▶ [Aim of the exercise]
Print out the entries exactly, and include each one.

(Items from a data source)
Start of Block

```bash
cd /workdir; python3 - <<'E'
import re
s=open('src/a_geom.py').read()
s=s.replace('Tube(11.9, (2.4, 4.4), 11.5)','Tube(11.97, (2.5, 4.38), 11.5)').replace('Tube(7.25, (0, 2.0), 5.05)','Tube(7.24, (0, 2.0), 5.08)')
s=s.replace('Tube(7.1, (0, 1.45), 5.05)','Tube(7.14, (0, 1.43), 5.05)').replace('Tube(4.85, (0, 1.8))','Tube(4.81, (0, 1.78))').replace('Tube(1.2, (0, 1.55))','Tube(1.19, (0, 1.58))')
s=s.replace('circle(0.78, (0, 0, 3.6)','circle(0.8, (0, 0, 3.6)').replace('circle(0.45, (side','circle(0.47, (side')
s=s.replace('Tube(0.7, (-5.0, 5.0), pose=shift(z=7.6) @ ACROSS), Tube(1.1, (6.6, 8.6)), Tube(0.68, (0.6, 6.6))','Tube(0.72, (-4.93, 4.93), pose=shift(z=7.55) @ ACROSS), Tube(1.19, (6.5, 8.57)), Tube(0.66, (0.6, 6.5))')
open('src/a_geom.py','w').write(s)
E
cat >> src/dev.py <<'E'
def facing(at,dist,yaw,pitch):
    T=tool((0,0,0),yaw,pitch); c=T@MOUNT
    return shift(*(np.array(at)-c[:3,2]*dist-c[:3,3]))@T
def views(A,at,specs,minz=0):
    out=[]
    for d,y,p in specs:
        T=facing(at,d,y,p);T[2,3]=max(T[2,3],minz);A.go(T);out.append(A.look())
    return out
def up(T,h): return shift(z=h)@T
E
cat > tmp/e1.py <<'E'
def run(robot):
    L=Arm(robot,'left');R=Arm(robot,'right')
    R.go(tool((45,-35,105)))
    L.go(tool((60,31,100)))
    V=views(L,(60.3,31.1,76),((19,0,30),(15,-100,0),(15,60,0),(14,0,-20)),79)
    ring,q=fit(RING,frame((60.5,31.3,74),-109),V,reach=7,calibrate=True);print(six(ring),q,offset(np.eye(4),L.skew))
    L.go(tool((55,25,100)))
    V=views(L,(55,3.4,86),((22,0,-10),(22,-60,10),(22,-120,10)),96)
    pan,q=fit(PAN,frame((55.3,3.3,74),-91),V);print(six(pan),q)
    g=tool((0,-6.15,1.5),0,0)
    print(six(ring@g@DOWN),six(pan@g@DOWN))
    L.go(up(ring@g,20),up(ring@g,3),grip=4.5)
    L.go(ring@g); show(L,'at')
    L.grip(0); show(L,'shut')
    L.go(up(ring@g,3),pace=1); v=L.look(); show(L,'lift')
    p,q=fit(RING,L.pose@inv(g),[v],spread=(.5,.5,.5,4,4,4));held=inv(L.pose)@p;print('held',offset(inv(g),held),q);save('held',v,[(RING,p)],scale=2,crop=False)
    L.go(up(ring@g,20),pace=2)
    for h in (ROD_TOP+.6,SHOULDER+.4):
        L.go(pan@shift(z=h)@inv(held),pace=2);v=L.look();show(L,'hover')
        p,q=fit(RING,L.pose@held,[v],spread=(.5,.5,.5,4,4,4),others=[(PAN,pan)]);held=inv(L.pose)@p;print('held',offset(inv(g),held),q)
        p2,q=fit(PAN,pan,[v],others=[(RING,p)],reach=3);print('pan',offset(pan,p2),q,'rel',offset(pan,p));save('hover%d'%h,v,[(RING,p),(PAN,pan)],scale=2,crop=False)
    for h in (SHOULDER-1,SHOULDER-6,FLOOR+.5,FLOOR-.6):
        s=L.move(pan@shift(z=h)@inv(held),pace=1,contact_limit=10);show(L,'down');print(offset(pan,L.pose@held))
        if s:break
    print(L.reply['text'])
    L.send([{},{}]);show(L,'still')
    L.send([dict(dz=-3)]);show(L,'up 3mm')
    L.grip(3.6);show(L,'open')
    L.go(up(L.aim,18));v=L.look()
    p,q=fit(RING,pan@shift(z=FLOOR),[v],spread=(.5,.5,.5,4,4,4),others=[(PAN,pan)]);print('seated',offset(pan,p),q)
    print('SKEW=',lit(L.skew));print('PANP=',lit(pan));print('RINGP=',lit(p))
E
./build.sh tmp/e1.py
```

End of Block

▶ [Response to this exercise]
```bash
cd /workdir; python3 - <<'E'
import re
s=open('src/a_geom.py').read()
s=s.replace('Tube(11.9, (2.4, 4.4), 11.5)','Tube(11.97, (2.5, 4.38), 11.5)').replace('Tube(7.25, (0, 2.0), 5.05)','Tube(7.24, (0, 2.0), 5.08)')
s=s.replace('Tube(7.1, (0, 1.45), 5.05)','Tube(7.14, (0, 1.43), 5.05)').replace('Tube(4.85, (0, 1.8))','Tube(4.81, (0, 1.78))').replace('Tube(1.2, (0, 1.55))','Tube(1.19, (0, 1.58))')
s=s.replace('circle(0.78, (0, 0, 3.6)','circle(0.8, (0, 0, 3.6)').replace('circle(0.45, (side','circle(0.47, (side')
s=s.replace('Tube(0.7, (-5.0, 5.0), pose=shift(z=7.6) @ ACROSS), Tube(1.1, (6.6, 8.6)), Tube(0.68, (0.6, 6.6))','Tube(0.72, (-4.93, 4.93), pose=shift(z=7.55) @ ACROSS), Tube(1.19, (6.5, 8.57)), Tube(0.66, (0.6, 6.5))')
open('src/a_geom.py','w').write(s)
E
cat >> src/dev.py <<'E'
def facing(at,dist,yaw,pitch):
    T=tool((0,0,0),yaw,pitch); c=T@MOUNT
    return shift(*(np.array(at)-c[:3,2]*dist-c[:3,3]))@T
def views(A,at,specs,minz=0):
    out=[]
    for d,y,p in specs:
        T=facing(at,d,y,p);T[2,3]=max(T[2,3],minz);A.go(T);out.append(A.look())
    return out
def up(T,h): return shift(z=h)@T
E
cat > tmp/e1.py <<'E'
def run(robot):
    L=Arm(robot,'left');R=Arm(robot,'right')
    R.go(tool((45,-35,105)))
    L.go(tool((60,31,100)))
    V=views(L,(60.3,31.1,76),((19,0,30),(15,-100,0),(15,60,0),(14,0,-20)),79)
    ring,q=fit(RING,frame((60.5,31.3,74),-109),V,reach=7,calibrate=True);print(six(ring),q,offset(np.eye(4),L.skew))
    L.go(tool((55,25,100)))
    V=views(L,(55,3.4,86),((22,0,-10),(22,-60,10),(22,-120,10)),96)
    pan,q=fit(PAN,frame((55.3,3.3,74),-91),V);print(six(pan),q)
    g=tool((0,-6.15,1.5),0,0)
    print(six(ring@g@DOWN),six(pan@g@DOWN))
    L.go(up(ring@g,20),up(ring@g,3),grip=4.5)
    L.go(ring@g); show(L,'at')
    L.grip(0); show(L,'shut')
    L.go(up(ring@g,3),pace=1); v=L.look(); show(L,'lift')
    p,q=fit(RING,L.pose@inv(g),[v],spread=(.5,.5,.5,4,4,4));held=inv(L.pose)@p;print('held',offset(inv(g),held),q);save('held',v,[(RING,p)],scale=2,crop=False)
    L.go(up(ring@g,20),pace=2)
    for h in (ROD_TOP+.6,SHOULDER+.4):
        L.go(pan@shift(z=h)@inv(held),pace=2);v=L.look();show(L,'hover')
        p,q=fit(RING,L.pose@held,[v],spread=(.5,.5,.5,4,4,4),others=[(PAN,pan)]);held=inv(L.pose)@p;print('held',offset(inv(g),held),q)
        p2,q=fit(PAN,pan,[v],others=[(RING,p)],reach=3);print('pan',offset(pan,p2),q,'rel',offset(pan,p));save('hover%d'%h,v,[(RING,p),(PAN,pan)],scale=2,crop=False)
    for h in (SHOULDER-1,SHOULDER-6,FLOOR+.5,FLOOR-.6):
        s=L.move(pan@shift(z=h)@inv(held),pace=1,contact_limit=10);show(L,'down');print(offset(pan,L.pose@held))
        if s:break
    print(L.reply['text'])
    L.send([{},{}]);show(L,'still')
    L.send([dict(dz=-3)]);show(L,'up 3mm')
    L.grip(3.6);show(L,'open')
    L.go(up(L.aim,18));v=L.look()
    p,q=fit(RING,pan@shift(z=FLOOR),[v],spread=(.5,.5,.5,4,4,4),others=[(PAN,pan)]);print('seated',offset(pan,p),q)
    print('SKEW=',lit(L.skew));print('PANP=',lit(pan));print('RINGP=',lit(p))
E
./build.sh tmp/e1.py
```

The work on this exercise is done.